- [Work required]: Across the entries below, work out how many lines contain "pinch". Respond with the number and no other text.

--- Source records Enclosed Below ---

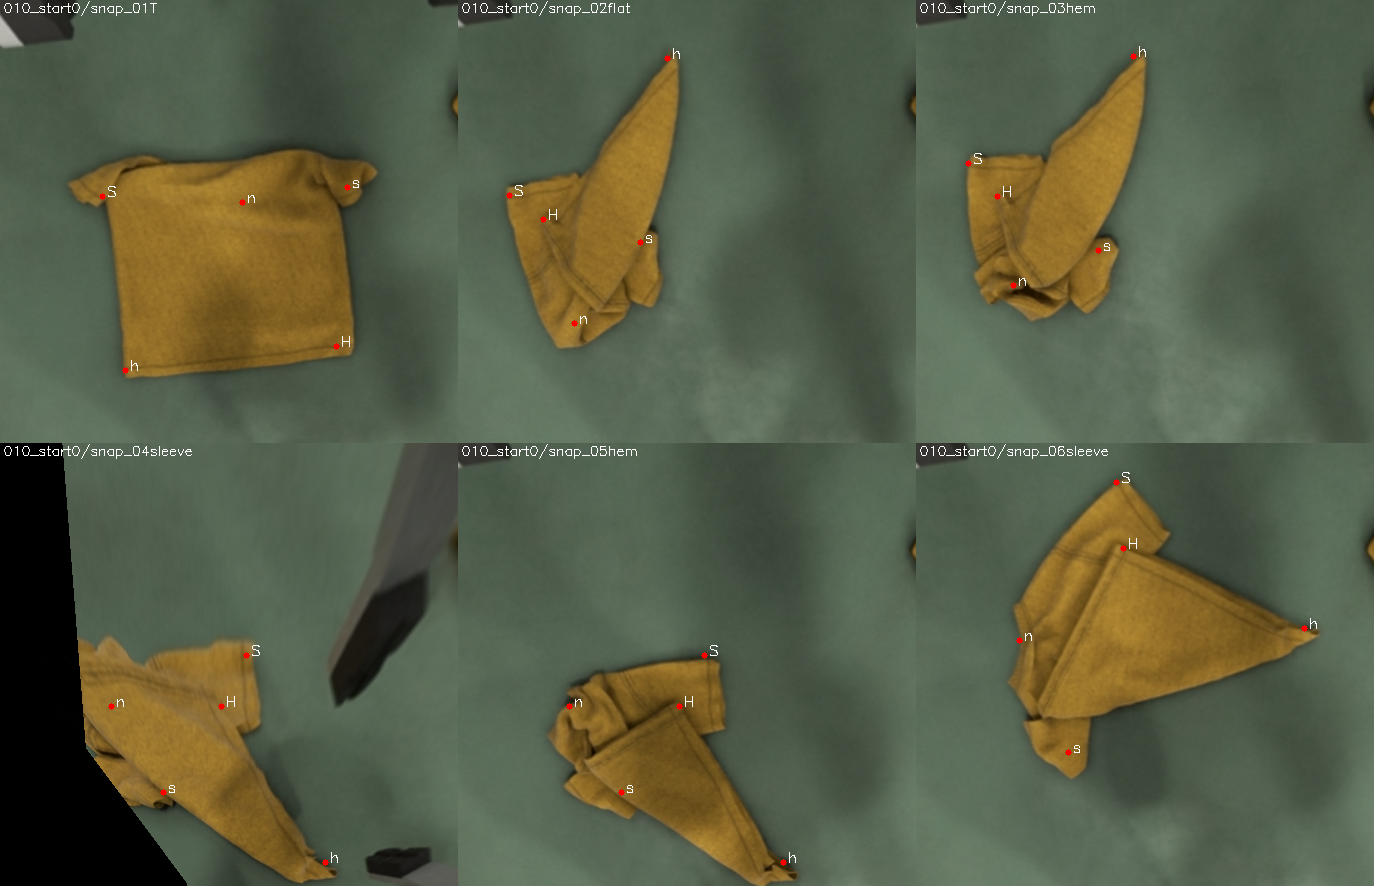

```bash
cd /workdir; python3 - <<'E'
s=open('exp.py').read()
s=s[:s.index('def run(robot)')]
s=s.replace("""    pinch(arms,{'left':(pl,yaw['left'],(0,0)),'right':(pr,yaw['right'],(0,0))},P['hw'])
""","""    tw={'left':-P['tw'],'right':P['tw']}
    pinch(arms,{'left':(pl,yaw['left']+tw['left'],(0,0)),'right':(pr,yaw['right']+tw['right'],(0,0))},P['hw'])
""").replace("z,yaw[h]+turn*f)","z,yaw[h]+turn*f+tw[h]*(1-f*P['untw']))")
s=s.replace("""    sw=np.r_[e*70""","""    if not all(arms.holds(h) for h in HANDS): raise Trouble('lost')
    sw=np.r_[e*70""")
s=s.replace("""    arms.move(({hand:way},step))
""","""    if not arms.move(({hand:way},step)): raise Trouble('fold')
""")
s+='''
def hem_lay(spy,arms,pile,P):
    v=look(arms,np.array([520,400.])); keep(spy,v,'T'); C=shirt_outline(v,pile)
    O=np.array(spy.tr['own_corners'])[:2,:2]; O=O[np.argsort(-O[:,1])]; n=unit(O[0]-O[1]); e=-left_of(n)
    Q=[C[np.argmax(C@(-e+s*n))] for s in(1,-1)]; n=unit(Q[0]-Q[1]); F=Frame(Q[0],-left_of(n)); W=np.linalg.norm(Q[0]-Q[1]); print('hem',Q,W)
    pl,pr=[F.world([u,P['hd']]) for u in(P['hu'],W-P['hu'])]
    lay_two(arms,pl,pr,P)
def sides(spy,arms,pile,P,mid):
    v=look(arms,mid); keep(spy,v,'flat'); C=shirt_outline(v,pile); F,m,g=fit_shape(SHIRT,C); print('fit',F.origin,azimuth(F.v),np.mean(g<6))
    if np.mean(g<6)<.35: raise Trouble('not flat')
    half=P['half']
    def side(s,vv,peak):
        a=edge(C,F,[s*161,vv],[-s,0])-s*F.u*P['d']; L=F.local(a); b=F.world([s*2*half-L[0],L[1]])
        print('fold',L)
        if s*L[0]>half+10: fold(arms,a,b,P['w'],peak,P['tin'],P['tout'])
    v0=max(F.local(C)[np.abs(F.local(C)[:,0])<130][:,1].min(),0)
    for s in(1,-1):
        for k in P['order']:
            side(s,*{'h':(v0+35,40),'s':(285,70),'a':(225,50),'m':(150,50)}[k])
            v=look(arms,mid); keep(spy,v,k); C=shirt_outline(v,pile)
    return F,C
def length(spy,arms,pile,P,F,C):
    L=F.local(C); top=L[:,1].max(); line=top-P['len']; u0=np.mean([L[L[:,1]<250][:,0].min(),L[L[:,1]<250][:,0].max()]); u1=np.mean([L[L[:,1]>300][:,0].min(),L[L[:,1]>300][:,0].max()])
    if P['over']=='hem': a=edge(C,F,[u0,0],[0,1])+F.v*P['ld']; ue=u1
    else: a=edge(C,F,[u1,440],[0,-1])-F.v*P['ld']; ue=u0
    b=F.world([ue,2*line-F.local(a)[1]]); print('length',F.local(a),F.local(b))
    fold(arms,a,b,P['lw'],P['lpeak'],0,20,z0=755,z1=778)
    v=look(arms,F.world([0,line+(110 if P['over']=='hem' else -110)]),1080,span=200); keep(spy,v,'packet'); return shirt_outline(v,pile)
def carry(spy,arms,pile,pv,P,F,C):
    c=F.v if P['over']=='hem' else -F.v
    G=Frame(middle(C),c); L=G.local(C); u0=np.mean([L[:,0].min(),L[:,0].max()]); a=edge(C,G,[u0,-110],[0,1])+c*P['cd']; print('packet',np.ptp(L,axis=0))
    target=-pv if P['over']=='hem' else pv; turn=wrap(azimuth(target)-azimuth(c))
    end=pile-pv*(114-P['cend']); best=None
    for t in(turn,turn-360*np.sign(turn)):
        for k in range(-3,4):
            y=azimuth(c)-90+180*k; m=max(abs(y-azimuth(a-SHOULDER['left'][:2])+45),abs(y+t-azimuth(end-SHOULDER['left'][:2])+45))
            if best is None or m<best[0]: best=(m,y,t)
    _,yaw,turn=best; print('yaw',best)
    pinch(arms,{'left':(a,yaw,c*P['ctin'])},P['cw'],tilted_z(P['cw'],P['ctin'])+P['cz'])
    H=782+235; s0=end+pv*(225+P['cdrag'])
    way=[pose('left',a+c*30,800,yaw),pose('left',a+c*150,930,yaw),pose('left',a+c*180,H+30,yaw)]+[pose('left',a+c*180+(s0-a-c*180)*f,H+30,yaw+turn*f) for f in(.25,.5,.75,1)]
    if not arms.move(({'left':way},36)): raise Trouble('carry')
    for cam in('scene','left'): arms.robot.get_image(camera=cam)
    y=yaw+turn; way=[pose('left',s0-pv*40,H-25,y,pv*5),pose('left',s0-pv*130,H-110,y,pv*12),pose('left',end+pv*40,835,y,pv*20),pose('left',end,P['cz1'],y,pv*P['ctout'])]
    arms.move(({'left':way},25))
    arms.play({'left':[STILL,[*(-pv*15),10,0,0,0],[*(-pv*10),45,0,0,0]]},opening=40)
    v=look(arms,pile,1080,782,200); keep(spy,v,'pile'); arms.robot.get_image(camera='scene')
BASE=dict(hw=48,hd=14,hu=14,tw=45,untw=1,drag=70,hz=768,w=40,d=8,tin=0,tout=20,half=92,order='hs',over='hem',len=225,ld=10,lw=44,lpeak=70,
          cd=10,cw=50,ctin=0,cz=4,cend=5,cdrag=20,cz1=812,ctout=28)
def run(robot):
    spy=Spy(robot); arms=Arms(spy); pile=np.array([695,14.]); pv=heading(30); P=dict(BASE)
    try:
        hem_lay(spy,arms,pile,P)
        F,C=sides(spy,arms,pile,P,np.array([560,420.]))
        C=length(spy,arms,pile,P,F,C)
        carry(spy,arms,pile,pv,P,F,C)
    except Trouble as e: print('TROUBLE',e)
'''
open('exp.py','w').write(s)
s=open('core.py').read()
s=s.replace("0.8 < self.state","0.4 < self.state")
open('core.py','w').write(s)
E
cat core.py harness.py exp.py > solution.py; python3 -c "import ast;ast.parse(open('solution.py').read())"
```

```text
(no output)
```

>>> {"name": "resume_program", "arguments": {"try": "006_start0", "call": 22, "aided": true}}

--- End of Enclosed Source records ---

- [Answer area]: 3